Schwetzingen. Sie ist elffache Weltmeisterin und Doppel-Olympiasiegerin, erfolgreichste Bahnradsportlerin aller Zeiten – und seit einem schweren Trainingsunfall querschnittsgelähmt. Nun ist Kristina Vogel an diesem Montag, 14. November, ab 19 Uhr im Danzi-Saal des Kulturzentrums für eine Lesung zu Gast. Vogel liest aus Ihrem Buch „Immer noch ich. Nur anders – Mein Leben für den Radsport“. Im Interview mit dieser Zeitung macht die 32-Jährige Lust auf die Lesung.
Wie haben Sie sich nach Ihrem Unfall 2018 motiviert, Ihr Leben aktiv fortzusetzen?
Kristina Vogel: Ich verstehe die Frage nicht. Warum muss man immer davon ausgehen, dass ich – nur weil es einen Schicksalsschlag gibt – in ein Loch fallen muss? Oder – nur weil ich im Rollstuhl sitze – mein Leben vorbei sein muss. Ich liebe das Lachen und ich habe gerne Spaß. Also mache ich das weiter. Natürlich ist es hier und da nicht leicht, weil unsere Gesellschaft nicht inklusiv ist, und schon gar nicht barrierefrei. Aber ich entscheide, das Beste daraus zu machen.
Fehlt Ihnen der sportliche Wettkampf?
Vogel: Ich setze mir andere Ziele und bin damit sehr glücklich. Darüber hinaus bin ich ja immer noch im Sport tätig: Ich bin Trainerin der Bundespolizei und bin im Radsport-Weltverband aktiv. Daher habe ich immer noch eine Art Leistungssport in meinem Leben.
Welche neuen Ziele hatten Sie sich damals nach dem Unfall gesetzt und welche verfolgen Sie nun aktuell?
Vogel: Ich wollte unbedingt das Krankenhaus nach sechs Monaten verlassen. Man sagte mir, dass dies möglich ist, es aber ein sehr ambitioniertes Ziel sei. Sechs bis zwölf Monate dauert die erste intensive Reha nach so einem Unfall, bis man die Selbstständigkeit erreicht, die man benötigt, um außerhalb des Krankenhauses leben zu können. Seitdem versuche ich, glücklich zu sein. Ich möchte spannende Dinge erleben und bin dankbar für die Möglichkeiten.

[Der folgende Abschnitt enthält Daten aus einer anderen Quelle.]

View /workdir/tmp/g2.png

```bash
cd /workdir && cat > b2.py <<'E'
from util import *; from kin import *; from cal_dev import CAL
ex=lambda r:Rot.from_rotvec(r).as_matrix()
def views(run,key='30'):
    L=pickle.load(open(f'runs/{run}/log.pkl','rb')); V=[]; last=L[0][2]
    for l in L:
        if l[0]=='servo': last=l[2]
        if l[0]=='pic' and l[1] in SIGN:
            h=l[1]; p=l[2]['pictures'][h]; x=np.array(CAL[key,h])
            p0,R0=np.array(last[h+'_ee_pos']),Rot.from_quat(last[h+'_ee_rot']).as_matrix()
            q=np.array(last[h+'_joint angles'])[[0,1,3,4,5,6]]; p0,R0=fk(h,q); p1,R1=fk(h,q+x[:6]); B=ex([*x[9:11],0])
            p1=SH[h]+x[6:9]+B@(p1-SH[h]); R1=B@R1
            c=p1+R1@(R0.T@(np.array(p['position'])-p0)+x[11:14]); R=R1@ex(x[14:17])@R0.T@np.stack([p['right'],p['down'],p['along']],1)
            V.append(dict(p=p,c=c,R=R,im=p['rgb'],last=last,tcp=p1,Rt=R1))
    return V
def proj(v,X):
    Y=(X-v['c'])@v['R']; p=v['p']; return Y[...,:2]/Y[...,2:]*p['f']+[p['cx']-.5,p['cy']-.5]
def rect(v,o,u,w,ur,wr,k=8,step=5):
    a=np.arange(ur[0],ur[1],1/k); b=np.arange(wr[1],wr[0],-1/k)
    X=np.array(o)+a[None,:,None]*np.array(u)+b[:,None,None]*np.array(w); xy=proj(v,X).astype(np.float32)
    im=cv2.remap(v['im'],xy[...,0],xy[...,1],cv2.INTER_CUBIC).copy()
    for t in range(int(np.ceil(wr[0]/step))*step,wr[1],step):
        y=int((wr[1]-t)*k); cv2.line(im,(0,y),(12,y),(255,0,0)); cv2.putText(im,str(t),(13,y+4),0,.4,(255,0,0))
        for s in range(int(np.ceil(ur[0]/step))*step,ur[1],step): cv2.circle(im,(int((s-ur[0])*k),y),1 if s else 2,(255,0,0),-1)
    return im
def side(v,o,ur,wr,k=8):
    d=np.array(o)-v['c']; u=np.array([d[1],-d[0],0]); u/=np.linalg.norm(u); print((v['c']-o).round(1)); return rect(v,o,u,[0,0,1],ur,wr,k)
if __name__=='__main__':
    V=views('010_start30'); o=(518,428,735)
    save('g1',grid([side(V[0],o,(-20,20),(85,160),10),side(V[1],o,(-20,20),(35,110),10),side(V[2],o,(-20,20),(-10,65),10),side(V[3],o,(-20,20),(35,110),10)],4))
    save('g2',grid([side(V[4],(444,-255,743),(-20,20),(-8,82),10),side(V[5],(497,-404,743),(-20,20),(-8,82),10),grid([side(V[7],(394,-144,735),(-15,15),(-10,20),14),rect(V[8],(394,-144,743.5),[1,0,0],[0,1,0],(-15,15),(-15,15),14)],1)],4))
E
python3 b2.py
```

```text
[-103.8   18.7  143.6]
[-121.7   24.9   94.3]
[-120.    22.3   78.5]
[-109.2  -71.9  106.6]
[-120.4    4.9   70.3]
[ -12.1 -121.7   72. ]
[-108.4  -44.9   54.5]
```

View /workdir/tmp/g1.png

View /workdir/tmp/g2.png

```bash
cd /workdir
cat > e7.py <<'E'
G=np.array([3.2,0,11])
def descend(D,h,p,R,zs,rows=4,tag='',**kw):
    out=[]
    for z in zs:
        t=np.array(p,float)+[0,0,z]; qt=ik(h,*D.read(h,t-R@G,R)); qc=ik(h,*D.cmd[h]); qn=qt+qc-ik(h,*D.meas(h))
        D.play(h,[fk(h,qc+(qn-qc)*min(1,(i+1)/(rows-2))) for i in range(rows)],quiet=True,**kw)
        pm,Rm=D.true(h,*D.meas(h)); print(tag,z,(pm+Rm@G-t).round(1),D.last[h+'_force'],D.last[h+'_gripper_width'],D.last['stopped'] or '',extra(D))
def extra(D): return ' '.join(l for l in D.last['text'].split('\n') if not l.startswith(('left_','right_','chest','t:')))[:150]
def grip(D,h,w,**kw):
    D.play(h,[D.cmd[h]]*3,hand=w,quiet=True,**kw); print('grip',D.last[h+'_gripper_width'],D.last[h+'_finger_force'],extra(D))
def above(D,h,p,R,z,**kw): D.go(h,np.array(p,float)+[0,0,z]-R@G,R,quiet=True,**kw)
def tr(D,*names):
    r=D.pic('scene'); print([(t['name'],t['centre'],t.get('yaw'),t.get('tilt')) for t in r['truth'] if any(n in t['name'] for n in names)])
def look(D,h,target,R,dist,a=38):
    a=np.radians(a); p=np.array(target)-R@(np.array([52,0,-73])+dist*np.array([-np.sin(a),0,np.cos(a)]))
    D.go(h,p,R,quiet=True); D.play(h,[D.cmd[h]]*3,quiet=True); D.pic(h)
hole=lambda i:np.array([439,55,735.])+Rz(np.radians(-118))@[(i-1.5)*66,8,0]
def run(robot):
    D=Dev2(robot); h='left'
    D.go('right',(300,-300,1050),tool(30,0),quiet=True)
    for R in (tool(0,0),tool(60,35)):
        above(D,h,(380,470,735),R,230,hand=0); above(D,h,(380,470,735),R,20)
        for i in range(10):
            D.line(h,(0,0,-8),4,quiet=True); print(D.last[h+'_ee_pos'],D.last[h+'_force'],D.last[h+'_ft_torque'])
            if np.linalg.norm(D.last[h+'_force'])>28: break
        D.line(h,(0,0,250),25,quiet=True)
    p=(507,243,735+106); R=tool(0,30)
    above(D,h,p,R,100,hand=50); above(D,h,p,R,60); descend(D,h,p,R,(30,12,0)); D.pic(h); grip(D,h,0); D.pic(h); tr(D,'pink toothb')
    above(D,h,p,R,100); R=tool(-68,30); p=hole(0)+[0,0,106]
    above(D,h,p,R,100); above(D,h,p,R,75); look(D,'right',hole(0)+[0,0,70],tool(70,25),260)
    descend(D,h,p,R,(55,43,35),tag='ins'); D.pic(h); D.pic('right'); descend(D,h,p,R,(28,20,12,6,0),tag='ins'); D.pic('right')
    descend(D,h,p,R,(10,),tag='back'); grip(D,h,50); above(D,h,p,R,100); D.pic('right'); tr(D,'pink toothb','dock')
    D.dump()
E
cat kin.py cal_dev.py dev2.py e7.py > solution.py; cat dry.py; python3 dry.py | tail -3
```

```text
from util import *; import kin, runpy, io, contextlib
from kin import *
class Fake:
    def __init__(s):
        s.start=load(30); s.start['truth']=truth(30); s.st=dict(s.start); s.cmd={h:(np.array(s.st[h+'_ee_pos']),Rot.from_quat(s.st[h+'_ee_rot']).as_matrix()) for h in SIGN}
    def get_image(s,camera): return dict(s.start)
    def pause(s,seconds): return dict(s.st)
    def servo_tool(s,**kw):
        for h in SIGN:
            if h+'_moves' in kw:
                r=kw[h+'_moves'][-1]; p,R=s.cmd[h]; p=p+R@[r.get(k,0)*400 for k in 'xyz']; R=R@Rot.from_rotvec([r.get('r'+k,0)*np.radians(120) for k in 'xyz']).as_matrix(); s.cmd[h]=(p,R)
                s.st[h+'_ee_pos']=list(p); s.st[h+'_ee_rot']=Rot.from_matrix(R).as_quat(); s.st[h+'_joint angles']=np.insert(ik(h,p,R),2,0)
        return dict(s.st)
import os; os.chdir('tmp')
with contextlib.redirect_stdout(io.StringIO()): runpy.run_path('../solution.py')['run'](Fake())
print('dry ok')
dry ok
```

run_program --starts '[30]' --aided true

Sehen Sie sich als Vorbild für andere Menschen?
Vogel: Auf eine gewisse Art schon. Ich möchte Menschen zeigen, dass – auch wenn das Leben sehr hart zuschlägt – es an uns liegt, das Beste daraus zu machen.
Was können Sie Ihren Lesern und Zuhörern mit auf den Weg geben?
Vogel: Halten Sie die Augen offen, hören Sie zu und versuchen Sie „andere“ Menschen einzuschließen. Nur dann können wir von einer breiten und bunten Gesellschaft profitieren. Ich sage immer: Es wäre ja ziemlich langweilig und eintönig, wenn alle dasselbe tragen und essen wie ich.
Wie ist der deutsche Radsport aktuell aufgestellt? An was fehlt es, was könnte für die Sportler verbessert werden?
Vogel: Meine Partnerin und Miriam Welte haben wunderbare Nachfolgerinnen, die einen erfolgreichen und eigenen Weg gehen. Mit Lea Sophie Friedrich, Emma Hinze, Pauline Grabosch und Alessa Pröpster bin ich gespannt, was sie erreichen werden. Ich schaue ihnen gerne zu und bin sehr stolz. Was besser geht? Wie viel Zeit haben sie? In Deutschland wird Sport nicht so angesehen, wie in anderen Ländern. Sport gehört für mich in das Grundgesetz. Denn er ist essenziell für unsere Gesellschaft. Wir lernen Leistungen, Fairplay und Miteinander. Ohne direkt Leistungssportlerin zu werden.
Wie integrativ ist der deutsche Sport wirklich?
Vogel: Gut und nicht gut. Das Schöne am Sport ist, dass man da nicht arm, nicht reich, nicht weiß und nicht schwarz ist und dass Behinderung keine Rolle spielt. Na ja, nur dann, wenn man auch in eine Halle kommt, wenn diese auch barrierefrei ist.
Wie ist Ihre Meinung zur Fußball-WM in Katar?
Vogel: Es ist schwierig und meine Meinung ändert sich jeden Tag – boykottieren oder nicht. Fakt ist, ich kann Homophobie nicht unterstützen und schon gar nicht menschenunwürdige Arbeitsbedingungen. Natürlich muss man Länder im Prozess unterstützen. Rom hat man auch nicht innerhalb eines Tages erbaut. Wenn aber schwule Menschen als „damaged in mind“ betitelt werden, dann sprengt das meine Toleranzgrenze.
Info: Tickets für die Lesung gibt es für 10 Euro bei der Buchhandlung Kieser, Carl-Theodor-Straße 4, in Schwetzingen.